The closest equivalent are the malloc and free functions, if you ignore the constructors/destructors and type safety.
#include <stdlib.h>
int* p = malloc(sizeof(*p)); // int* p = new int;
...
free(p); // delete p;
int* a = malloc(12*sizeof(*a)); // int* a = new int[12];
...
free(a); // delete[] a;
KennyTM
2010-05-15 09:07:22
*@KennyTM:* Does `sizeof(*p)` actually dereference `p`, or is it fully equivalent to writing `sizeof(int)`? It seems that in the former case, this expression would potentially cause a segmentation fault (because `p` is not yet assigned at this point). In the latter case, I would probably still prefer writing `sizeof(int)` because there's less potential for misunderstanding what this statement does.
stakx
2010-05-15 10:51:29
@stakx: The `sizeof` operator is evaluated at compile time. There's no dereferencing. `sizeof(*p)` is preferred to `sizeof(int)` because if you change the type of `p` to `double` the compiler cannot warn you of size mismatch.
KennyTM
2010-05-15 12:04:03
@stakx The `sizeof` operator is a mapping from **type** to `size_t`. The **value** of its operand is not interesting at all. For example, in `sizeof(1 + 2)`, there is absolutely no need to compute the result `3`. The `sizeof` operator simply sees an expression of type `int + int` and infers that the result is also an `int`. Then it maps `int` to 4 (or 2 or 8, depending on the platform). It's the same thing with `sizeof(*p)`. The type system knows that, on the type level, dereferencing an `int*` yields an `int`. `sizeof` is not interested in the value of `*p` at all, only the type matters.
FredOverflow
2010-05-15 13:59:40
@stakx For exactly the same reason, `sizeof(1/0)` does NOT crash horribly with an arithmetic exception, but instead yields `sizeof(int)`, because `1` is of type `int`, `0` is of type `int`, and the division of two `int`s also yields an `int` on the type level. The division is never executed, neither at compile time nor at runtime!
FredOverflow
2010-05-15 14:04:20
Thanks to both of you for replying. I thought I'd ask because I haven't seen this usage of `sizeof` before. Good thing to know, though!
stakx
2010-05-15 15:56:26
+3
A:
Not directly an exact replica but compatible equivalents are malloc and free.
<data-type>* variable = (<data-type> *) malloc(memory-size);
free(variable);
No constructors/destructors - C anyway doesn't have them :)
To get the memory-size, you can use sizeof operator.
If you want to work with multidimensional arrays, you will need to use it multiple times (like new):
int** ptr_to_ptr = (int **) malloc(12 * sizeof(int *)); //assuming an array with length 12.
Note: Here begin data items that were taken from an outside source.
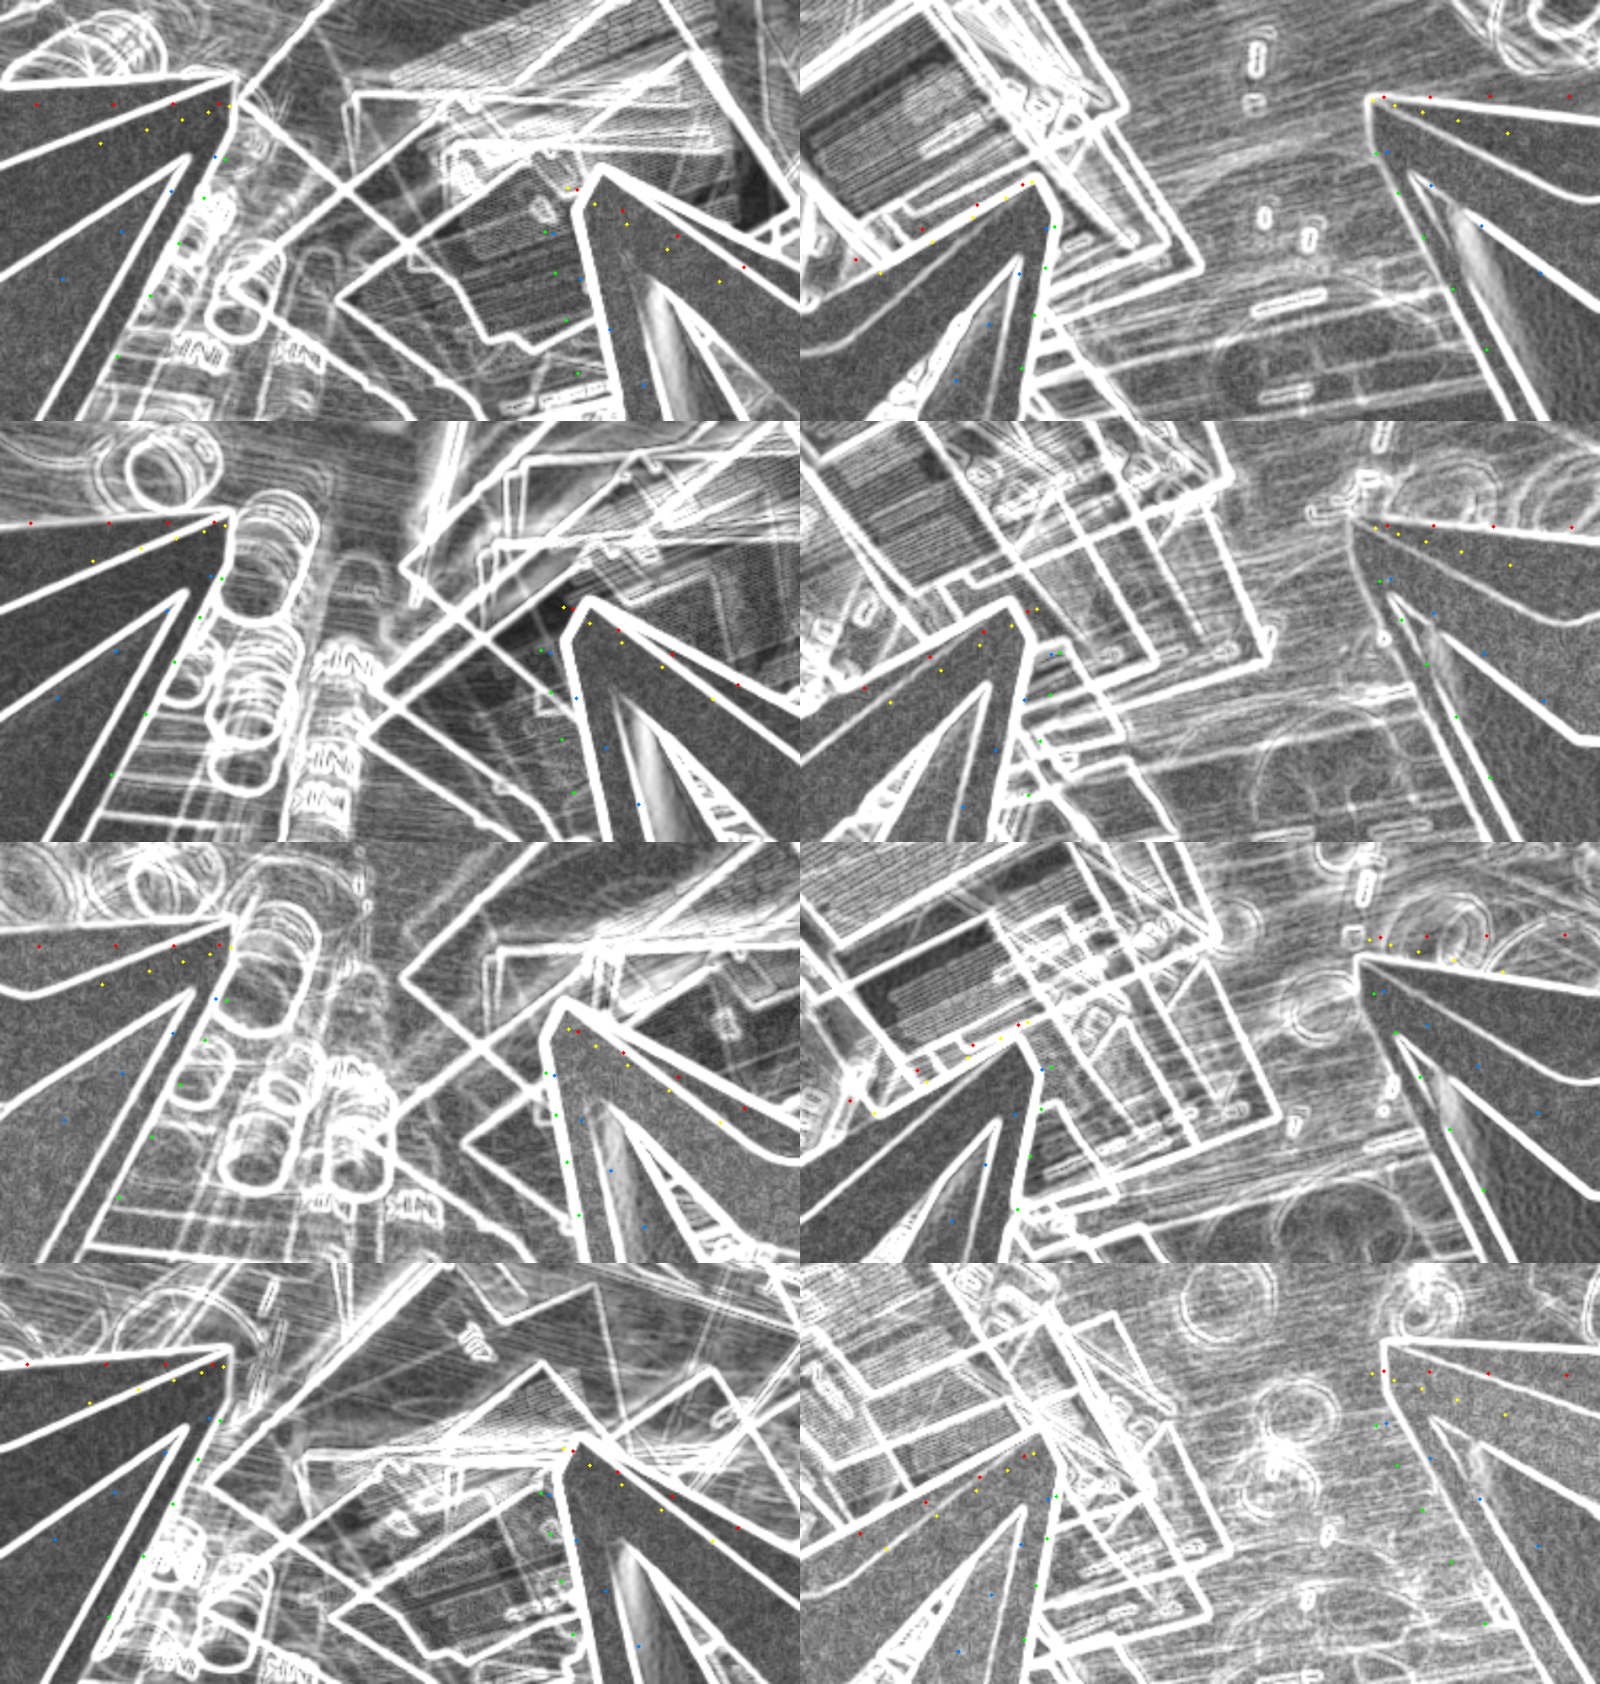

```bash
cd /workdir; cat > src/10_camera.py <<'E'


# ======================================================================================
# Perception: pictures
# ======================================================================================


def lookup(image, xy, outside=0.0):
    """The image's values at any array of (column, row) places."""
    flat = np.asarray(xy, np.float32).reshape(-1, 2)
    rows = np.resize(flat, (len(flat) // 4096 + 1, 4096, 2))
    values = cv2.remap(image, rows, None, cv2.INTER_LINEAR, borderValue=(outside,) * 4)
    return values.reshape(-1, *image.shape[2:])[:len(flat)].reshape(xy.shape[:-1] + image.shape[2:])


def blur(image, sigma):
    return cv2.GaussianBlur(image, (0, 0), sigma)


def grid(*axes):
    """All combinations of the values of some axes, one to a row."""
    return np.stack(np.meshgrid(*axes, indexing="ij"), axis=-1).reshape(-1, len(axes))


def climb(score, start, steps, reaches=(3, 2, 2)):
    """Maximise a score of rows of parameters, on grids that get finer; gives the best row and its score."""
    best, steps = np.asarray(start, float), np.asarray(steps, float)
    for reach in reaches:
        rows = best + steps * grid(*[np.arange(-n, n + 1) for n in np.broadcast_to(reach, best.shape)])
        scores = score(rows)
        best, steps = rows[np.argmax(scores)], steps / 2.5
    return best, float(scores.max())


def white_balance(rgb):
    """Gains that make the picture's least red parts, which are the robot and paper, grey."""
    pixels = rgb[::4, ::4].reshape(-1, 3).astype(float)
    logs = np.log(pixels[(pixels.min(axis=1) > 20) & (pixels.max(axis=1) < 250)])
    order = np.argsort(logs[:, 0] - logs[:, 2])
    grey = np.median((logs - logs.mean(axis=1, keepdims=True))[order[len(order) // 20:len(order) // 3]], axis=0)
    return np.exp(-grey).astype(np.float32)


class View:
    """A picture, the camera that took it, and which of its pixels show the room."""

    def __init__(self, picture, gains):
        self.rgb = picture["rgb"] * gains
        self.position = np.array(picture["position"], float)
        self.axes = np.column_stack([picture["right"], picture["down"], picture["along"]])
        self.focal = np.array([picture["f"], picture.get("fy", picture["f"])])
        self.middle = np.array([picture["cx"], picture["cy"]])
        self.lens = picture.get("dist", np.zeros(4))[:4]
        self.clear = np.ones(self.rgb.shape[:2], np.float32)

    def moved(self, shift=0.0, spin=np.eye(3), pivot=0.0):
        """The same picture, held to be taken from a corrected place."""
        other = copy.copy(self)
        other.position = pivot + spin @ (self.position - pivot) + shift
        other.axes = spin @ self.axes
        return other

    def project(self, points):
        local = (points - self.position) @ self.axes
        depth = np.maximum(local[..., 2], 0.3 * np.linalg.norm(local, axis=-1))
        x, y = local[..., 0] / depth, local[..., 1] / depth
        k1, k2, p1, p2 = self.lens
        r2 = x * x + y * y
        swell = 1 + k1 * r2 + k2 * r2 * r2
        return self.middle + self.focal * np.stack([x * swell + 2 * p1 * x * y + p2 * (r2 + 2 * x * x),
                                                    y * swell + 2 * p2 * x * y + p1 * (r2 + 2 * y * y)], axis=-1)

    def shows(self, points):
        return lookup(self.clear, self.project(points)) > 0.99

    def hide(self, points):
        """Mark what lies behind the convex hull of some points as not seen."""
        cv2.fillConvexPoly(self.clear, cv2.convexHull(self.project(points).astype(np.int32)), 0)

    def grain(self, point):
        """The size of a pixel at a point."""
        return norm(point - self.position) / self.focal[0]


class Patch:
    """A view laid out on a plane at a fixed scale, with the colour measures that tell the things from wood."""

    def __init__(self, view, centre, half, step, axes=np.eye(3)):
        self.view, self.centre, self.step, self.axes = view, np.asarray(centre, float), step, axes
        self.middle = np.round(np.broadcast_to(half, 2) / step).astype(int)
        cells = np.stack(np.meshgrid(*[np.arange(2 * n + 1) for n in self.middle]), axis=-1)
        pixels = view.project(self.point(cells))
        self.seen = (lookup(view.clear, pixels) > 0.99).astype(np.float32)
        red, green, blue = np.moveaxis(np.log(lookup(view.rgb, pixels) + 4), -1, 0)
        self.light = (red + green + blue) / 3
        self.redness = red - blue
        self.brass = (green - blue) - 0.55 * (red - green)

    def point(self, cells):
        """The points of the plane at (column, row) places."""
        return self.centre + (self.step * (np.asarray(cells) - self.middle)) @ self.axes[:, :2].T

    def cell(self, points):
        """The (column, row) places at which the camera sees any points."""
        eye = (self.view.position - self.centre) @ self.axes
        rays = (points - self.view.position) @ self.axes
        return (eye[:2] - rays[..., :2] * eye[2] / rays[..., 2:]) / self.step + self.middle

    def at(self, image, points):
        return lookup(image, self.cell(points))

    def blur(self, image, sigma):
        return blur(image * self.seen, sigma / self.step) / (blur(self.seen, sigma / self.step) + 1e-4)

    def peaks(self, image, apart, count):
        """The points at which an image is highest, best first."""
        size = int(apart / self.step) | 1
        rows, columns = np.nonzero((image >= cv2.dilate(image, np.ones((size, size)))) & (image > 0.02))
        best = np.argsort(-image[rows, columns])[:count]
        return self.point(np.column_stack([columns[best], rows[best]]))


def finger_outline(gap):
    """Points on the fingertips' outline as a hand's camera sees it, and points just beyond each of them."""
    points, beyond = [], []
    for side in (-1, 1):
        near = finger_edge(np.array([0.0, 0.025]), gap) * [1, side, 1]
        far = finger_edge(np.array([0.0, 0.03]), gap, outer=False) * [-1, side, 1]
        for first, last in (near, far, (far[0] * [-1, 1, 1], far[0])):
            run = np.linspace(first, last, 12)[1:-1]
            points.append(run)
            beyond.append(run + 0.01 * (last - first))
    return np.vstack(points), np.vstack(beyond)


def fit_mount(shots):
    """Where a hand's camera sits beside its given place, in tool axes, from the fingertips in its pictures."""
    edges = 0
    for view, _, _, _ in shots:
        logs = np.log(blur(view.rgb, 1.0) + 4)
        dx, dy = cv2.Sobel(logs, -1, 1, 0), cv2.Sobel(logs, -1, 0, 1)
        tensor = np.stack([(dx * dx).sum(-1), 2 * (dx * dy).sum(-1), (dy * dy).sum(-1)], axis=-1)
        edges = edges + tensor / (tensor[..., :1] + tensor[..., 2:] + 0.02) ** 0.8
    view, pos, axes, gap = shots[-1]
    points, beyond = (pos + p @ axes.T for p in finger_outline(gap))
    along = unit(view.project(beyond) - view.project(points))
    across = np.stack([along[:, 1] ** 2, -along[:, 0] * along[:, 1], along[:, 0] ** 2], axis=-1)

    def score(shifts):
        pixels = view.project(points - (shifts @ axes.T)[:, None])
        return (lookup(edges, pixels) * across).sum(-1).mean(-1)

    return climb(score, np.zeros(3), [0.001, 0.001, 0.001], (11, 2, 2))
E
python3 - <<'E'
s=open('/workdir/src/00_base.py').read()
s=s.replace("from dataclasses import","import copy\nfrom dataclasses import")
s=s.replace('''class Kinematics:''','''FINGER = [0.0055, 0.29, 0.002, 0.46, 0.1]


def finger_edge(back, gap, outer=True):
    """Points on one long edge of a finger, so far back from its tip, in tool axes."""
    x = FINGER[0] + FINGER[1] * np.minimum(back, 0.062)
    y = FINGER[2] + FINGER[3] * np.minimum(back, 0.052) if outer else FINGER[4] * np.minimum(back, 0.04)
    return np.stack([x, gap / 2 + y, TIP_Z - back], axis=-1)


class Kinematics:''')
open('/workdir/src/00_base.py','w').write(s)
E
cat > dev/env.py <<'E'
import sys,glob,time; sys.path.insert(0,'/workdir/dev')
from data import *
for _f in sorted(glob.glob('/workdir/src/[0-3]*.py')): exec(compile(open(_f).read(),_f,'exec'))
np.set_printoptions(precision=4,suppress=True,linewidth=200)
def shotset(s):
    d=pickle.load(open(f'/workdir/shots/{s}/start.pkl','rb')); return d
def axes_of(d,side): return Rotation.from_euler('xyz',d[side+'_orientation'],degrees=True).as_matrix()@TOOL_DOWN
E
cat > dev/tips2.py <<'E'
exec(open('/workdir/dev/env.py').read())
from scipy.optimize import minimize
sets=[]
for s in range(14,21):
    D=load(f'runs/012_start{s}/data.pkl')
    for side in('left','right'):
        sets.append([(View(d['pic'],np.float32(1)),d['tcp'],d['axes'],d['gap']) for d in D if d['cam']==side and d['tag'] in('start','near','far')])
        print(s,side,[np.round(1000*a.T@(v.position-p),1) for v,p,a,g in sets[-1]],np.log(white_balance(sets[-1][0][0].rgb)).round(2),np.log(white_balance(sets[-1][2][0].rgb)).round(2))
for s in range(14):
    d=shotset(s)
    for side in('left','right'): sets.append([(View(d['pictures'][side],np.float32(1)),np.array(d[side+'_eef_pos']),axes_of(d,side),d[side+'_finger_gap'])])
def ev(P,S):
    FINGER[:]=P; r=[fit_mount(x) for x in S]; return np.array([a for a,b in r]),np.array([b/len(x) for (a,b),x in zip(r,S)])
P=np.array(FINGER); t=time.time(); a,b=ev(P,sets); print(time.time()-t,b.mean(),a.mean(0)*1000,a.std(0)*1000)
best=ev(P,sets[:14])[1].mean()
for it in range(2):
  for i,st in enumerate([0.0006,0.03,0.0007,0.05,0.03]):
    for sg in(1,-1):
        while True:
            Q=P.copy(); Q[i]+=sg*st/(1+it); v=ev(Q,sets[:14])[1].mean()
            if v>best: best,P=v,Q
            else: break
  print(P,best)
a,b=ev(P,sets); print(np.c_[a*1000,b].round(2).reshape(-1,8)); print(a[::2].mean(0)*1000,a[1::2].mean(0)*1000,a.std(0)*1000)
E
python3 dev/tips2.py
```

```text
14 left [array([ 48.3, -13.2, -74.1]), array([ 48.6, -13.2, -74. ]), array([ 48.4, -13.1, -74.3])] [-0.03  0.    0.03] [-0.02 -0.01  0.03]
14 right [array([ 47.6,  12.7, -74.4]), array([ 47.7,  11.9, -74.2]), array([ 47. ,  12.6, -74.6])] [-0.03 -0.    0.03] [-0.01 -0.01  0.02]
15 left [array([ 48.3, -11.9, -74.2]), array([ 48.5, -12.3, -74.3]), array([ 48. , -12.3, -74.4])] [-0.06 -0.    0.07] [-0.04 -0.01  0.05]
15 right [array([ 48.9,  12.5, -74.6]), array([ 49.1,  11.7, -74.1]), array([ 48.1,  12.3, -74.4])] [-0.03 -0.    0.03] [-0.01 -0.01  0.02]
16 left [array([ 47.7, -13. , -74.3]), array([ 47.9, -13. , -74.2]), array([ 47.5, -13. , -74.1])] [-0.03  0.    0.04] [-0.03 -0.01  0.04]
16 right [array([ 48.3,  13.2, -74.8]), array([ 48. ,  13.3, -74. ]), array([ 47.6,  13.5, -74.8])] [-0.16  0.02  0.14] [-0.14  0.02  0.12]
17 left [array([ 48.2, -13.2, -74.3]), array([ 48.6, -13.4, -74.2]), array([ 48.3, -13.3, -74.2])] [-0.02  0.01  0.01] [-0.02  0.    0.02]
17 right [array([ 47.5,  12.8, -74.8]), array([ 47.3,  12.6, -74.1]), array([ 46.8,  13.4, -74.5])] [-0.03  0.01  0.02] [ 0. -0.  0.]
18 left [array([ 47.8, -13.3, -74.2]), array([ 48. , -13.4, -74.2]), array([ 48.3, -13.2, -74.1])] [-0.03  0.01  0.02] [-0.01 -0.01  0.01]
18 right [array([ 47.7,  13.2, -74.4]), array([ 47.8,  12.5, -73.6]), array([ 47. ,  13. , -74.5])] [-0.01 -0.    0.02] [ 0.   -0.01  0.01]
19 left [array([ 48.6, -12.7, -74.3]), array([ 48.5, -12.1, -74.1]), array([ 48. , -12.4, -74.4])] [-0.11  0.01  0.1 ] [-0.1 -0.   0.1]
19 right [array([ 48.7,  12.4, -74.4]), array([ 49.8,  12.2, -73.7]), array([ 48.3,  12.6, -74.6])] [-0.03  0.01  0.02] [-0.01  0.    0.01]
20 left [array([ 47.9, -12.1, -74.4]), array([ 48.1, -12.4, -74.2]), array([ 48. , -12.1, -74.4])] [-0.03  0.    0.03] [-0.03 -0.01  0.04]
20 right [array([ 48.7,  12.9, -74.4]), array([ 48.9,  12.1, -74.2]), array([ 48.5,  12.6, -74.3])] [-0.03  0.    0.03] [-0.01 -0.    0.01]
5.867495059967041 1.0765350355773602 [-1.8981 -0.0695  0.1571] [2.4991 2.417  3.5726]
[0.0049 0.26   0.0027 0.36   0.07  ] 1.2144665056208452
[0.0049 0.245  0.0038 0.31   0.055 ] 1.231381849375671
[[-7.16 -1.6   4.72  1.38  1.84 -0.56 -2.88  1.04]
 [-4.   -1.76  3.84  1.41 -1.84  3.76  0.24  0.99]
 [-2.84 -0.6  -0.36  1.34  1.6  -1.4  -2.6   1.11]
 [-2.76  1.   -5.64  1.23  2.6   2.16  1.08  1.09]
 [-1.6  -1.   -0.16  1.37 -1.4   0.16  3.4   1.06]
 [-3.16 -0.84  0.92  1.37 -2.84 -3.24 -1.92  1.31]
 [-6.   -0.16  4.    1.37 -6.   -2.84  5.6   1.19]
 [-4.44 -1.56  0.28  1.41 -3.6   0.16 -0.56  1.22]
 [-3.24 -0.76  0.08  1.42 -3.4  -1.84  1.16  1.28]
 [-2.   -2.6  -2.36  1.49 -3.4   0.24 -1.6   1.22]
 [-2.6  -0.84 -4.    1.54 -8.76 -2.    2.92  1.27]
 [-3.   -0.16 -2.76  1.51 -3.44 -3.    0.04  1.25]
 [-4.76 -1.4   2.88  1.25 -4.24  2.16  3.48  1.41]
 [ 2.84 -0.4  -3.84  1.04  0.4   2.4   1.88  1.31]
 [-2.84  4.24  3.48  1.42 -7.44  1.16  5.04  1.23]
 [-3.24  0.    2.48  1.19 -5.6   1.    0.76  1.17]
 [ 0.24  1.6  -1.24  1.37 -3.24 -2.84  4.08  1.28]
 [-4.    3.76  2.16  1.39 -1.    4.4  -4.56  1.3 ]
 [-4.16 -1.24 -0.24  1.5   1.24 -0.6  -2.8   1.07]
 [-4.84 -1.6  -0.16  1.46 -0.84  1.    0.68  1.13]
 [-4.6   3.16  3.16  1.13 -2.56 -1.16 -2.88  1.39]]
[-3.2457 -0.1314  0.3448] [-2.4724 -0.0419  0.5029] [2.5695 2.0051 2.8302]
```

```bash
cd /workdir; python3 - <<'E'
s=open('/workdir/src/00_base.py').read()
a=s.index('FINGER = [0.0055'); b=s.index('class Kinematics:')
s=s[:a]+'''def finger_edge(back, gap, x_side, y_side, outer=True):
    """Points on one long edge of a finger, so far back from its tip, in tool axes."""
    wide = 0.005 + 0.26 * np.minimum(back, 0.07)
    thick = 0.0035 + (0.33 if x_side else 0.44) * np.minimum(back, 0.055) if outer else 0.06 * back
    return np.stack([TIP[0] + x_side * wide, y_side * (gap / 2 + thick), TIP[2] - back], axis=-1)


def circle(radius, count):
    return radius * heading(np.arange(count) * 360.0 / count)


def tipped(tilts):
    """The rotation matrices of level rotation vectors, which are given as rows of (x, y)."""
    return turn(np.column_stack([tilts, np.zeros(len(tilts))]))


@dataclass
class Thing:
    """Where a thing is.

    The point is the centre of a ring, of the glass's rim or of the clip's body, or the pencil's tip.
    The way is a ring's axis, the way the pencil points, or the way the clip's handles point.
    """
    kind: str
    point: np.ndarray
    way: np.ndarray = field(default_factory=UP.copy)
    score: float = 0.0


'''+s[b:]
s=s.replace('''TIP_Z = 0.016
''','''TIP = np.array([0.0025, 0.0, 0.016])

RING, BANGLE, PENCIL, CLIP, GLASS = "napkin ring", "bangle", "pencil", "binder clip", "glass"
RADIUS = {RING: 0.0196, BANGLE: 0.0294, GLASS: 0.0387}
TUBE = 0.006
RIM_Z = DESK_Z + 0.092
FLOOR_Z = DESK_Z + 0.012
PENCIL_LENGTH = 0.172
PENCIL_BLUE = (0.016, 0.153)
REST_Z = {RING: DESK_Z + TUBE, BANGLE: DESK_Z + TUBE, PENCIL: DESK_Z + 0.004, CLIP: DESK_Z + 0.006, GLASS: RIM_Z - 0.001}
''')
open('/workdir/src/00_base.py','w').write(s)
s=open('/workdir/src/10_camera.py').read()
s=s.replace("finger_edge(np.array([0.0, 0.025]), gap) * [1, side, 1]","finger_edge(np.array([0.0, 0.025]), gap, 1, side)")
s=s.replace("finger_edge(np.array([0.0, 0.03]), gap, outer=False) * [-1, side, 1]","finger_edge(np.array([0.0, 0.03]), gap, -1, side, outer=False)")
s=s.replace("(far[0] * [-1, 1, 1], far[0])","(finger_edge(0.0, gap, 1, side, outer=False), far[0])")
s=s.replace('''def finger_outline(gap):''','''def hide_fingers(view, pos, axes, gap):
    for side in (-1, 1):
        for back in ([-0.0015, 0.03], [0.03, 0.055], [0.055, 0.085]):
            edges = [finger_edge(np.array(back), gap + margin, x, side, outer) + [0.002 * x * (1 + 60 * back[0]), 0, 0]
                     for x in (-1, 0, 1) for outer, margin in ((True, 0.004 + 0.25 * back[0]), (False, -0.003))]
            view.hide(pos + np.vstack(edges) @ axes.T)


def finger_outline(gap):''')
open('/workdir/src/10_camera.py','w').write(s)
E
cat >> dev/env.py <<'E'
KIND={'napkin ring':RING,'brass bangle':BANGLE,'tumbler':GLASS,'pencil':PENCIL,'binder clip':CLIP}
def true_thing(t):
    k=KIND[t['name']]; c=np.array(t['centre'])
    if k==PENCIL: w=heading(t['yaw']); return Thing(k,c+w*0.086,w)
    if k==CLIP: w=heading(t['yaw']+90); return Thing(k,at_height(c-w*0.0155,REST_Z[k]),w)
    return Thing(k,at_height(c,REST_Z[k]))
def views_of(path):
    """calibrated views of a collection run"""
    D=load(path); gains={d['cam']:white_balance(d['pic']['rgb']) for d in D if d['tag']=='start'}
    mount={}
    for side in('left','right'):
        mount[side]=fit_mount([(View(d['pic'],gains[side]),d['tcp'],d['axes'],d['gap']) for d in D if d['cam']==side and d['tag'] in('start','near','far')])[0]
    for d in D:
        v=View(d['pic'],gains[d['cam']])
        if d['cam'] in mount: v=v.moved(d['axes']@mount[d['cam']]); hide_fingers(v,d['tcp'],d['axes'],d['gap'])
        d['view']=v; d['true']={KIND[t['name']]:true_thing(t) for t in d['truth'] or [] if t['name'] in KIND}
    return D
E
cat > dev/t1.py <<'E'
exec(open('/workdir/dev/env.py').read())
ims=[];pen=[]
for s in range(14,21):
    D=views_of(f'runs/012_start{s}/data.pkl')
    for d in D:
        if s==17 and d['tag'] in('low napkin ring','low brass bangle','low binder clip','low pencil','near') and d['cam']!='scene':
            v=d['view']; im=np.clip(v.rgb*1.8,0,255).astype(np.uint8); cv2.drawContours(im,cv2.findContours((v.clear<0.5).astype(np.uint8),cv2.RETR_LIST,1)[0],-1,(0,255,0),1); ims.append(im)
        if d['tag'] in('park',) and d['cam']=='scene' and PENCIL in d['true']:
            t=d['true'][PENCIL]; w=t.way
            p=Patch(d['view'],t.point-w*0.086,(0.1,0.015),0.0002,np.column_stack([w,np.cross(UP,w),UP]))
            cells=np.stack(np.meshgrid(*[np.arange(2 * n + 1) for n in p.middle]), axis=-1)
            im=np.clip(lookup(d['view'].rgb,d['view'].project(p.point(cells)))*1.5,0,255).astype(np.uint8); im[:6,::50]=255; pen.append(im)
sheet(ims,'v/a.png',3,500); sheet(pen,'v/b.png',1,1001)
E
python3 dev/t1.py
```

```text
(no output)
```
ptr[0] = (int *) malloc(10 * sizeof(int)); //1st element is an array of 10 items
ptr[1] = (int *) malloc(5 * sizeof(int)); //2nd element an array of 5 elements etc
MasterGaurav
2010-05-15 09:13:38
In C you don't need to cast from void* to other pointers. Its justint* p = malloc( sizeof(int) * cElements);
Chris Becke
2010-05-15 09:19:19
Chris: Are you sure? I haven't worked with C for quite some time now, but IIRC, I had to do it because the return type of malloc is void *.
MasterGaurav
2010-05-15 09:51:49
In c `void*` automatically converts to other pointer types. Casting the return of malloc can cause errors if you haven't included `stdlib.h`, as the parameters will have been assumed to be `int`.
Scott Wales
2010-05-15 10:09:38
@MasterGaurav: Explicitly casting from `void*` to other pointer types is necessary in C++ but not in C.
jamesdlin
2010-05-15 16:43:41
+2
A:
Note that constructors might throw exceptions in C++. The equivalent of player* p = new player(); would be something like this in C.
struct player *p = malloc(sizeof *p);
if (!p) handle_out_of_memory();
int err = construct_player(p);
if (err)
{
free(p);
handle_constructor_error();
}
The equivalent of delete p is simpler, because destructors should never "throw".
destruct(p);
free(p);
FredOverflow
2010-05-15 09:41:34
+3
A:
Use of new and delete in C++ combines two responsibility - allocating/releasing dynamic memory, and initialising/releasing an object.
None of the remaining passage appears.